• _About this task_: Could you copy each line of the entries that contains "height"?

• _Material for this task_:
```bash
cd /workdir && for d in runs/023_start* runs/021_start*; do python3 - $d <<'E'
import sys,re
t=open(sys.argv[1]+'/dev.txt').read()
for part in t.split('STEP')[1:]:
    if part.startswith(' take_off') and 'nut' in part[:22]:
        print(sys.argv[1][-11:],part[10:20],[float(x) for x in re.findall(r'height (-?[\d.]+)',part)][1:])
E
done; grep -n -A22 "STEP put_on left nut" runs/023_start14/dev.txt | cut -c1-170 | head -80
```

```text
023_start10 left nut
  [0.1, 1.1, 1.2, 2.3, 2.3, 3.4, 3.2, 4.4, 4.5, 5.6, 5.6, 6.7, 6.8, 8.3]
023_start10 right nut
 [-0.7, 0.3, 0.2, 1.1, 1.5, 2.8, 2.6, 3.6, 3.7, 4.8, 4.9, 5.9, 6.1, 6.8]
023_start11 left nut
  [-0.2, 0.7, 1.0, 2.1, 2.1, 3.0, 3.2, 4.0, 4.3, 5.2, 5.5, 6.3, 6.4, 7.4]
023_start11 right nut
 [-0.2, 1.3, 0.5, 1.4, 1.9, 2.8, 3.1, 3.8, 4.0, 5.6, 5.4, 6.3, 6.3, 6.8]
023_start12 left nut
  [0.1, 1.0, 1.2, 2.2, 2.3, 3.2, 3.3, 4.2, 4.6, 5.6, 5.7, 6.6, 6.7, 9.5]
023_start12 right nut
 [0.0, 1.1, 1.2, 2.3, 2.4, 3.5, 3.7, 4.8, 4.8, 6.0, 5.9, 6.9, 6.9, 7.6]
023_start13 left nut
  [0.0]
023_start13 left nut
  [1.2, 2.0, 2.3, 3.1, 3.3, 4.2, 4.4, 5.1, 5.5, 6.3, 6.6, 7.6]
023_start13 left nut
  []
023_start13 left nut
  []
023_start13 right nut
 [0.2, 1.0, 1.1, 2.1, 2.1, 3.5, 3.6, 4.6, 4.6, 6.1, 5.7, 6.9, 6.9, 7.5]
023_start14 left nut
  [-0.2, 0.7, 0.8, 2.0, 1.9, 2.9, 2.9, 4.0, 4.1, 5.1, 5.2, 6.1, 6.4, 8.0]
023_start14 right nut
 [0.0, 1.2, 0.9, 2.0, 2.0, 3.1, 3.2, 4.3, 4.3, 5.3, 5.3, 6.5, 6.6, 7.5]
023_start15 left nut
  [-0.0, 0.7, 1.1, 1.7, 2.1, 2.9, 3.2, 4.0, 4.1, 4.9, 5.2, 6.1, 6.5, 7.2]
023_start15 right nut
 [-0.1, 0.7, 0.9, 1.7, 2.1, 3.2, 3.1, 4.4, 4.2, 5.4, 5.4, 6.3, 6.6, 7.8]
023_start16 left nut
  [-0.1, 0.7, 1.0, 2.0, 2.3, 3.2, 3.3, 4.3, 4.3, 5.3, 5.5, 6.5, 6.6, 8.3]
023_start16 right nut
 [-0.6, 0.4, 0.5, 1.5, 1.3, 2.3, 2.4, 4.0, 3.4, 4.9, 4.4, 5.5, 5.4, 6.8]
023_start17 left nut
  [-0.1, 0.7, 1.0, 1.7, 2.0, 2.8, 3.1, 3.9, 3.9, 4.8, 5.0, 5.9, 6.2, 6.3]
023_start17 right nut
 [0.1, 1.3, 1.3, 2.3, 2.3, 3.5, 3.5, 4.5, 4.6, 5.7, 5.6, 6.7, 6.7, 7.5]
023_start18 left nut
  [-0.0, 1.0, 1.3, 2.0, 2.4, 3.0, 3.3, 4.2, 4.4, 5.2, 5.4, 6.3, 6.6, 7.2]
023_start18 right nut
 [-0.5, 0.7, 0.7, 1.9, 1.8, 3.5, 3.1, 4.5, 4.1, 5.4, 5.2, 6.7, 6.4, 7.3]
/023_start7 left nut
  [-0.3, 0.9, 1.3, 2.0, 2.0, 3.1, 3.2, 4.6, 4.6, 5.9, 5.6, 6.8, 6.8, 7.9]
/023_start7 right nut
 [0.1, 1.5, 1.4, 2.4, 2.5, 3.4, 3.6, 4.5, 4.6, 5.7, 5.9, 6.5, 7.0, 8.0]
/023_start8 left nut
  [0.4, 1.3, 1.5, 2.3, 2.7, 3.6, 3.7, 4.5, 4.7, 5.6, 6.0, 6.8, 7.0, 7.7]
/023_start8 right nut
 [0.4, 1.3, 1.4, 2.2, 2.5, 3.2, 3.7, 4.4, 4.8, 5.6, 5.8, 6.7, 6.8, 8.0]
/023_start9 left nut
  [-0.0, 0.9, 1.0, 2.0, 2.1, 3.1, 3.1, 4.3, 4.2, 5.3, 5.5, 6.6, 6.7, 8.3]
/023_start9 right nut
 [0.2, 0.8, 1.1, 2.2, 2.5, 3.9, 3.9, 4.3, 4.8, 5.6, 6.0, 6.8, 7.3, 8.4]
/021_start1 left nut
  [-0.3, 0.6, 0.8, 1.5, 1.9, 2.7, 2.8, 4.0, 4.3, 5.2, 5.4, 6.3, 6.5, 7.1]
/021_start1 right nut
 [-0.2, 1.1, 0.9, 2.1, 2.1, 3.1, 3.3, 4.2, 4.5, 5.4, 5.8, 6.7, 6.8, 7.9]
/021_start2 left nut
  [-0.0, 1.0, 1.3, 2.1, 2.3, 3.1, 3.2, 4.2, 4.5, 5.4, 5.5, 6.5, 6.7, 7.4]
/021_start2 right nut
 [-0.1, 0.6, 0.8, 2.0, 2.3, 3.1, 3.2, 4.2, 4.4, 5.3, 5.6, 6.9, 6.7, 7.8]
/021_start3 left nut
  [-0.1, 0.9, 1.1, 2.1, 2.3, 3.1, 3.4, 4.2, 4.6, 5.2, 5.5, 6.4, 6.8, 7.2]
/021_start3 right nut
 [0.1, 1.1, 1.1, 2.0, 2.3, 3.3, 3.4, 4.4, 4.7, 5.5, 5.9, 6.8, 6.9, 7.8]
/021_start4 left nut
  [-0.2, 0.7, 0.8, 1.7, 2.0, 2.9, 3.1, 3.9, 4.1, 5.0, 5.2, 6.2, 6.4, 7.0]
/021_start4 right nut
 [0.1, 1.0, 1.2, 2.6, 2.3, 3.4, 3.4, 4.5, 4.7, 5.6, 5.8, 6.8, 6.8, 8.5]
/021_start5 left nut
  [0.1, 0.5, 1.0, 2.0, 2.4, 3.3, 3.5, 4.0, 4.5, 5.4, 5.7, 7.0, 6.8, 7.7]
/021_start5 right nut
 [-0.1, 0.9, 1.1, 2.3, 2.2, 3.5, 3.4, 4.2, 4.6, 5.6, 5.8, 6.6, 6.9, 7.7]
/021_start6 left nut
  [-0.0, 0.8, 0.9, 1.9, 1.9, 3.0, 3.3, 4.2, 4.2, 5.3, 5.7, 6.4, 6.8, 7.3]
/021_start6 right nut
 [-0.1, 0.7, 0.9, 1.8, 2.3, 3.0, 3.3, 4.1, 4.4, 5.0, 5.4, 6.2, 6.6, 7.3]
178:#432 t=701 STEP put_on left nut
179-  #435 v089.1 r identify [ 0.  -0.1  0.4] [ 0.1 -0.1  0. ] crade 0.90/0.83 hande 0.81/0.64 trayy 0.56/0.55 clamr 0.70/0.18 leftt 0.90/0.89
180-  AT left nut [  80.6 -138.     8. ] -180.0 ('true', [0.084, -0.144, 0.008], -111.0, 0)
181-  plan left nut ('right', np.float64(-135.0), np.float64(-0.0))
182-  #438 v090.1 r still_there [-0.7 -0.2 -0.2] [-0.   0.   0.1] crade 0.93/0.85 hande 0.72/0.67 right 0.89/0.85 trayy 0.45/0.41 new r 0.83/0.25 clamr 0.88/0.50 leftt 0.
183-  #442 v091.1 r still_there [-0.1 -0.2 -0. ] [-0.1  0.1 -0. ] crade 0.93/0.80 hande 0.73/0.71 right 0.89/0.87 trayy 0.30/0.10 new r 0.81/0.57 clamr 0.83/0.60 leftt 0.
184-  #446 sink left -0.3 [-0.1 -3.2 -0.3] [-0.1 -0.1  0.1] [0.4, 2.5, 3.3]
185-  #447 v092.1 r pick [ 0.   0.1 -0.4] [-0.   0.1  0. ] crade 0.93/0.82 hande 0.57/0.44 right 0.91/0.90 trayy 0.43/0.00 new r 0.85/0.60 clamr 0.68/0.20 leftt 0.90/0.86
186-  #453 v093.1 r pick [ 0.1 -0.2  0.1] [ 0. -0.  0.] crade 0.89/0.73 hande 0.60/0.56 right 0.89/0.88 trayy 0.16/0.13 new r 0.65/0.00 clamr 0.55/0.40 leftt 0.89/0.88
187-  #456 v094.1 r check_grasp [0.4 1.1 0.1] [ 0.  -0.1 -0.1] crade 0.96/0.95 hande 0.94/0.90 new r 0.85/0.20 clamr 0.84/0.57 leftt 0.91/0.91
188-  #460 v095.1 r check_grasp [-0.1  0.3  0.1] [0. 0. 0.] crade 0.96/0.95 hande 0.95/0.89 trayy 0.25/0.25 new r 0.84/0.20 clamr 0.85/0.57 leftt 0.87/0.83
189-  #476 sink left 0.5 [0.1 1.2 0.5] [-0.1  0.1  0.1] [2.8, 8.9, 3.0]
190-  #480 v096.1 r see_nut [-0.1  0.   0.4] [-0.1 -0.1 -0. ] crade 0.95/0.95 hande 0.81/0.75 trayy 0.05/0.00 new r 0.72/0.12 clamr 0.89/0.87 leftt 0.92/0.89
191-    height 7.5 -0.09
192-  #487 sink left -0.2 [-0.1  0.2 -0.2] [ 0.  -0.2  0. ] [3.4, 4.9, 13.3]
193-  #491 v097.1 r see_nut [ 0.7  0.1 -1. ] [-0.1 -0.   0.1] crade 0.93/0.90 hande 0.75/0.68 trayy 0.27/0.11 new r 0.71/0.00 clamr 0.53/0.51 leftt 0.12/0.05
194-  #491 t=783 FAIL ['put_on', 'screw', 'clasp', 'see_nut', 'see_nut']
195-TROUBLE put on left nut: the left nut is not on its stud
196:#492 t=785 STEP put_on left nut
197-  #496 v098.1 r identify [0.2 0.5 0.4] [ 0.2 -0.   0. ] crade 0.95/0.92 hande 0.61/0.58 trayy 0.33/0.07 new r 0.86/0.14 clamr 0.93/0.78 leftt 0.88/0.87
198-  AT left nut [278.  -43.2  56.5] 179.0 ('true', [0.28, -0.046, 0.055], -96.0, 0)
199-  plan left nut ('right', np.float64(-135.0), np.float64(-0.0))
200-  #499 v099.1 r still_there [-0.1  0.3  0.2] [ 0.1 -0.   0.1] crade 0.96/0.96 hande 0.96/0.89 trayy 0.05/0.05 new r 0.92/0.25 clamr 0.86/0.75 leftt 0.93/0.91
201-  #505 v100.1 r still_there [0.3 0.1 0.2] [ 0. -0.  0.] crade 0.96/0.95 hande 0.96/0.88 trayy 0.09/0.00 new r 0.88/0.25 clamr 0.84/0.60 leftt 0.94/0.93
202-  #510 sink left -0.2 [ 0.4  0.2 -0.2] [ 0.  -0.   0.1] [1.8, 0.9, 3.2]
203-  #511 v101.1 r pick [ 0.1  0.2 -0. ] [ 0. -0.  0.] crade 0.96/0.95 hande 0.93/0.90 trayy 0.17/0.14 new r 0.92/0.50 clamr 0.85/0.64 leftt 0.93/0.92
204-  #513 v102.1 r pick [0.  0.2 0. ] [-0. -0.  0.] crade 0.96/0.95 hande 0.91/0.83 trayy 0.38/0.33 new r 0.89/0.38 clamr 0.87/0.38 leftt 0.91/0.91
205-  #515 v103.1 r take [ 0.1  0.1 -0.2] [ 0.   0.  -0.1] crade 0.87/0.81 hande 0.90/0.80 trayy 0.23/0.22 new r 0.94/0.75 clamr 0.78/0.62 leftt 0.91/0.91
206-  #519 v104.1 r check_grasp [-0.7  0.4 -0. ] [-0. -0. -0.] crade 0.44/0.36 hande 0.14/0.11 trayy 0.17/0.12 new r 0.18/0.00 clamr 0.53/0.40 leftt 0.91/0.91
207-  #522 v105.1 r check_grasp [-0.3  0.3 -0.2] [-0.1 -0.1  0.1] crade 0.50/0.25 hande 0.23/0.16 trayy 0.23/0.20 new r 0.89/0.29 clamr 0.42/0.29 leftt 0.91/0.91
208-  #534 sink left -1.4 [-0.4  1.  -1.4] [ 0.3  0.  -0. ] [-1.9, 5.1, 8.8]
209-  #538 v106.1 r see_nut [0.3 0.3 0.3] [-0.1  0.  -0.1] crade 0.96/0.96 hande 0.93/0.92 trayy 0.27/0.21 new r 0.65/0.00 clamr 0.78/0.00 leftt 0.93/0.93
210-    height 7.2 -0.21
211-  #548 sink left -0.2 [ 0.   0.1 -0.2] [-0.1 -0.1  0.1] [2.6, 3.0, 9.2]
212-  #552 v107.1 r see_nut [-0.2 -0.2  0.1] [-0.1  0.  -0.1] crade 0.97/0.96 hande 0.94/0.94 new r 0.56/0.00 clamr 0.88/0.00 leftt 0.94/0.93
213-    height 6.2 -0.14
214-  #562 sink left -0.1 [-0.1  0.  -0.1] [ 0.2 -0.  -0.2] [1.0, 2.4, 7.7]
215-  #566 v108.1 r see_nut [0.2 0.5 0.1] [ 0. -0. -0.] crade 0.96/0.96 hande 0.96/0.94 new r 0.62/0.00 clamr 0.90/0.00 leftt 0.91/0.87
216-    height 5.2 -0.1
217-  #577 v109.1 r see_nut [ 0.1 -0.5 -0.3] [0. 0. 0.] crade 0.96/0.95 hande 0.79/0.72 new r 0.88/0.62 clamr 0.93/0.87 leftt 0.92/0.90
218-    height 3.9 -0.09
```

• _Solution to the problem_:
        print(sys.argv[1][-11:],part[10:20],[float(x) for x in re.findall(r'height (-?[\d.]+)',part)][1:])
191-    height 7.5 -0.09
210-    height 7.2 -0.21
213-    height 6.2 -0.14
216-    height 5.2 -0.1
218-    height 3.9 -0.09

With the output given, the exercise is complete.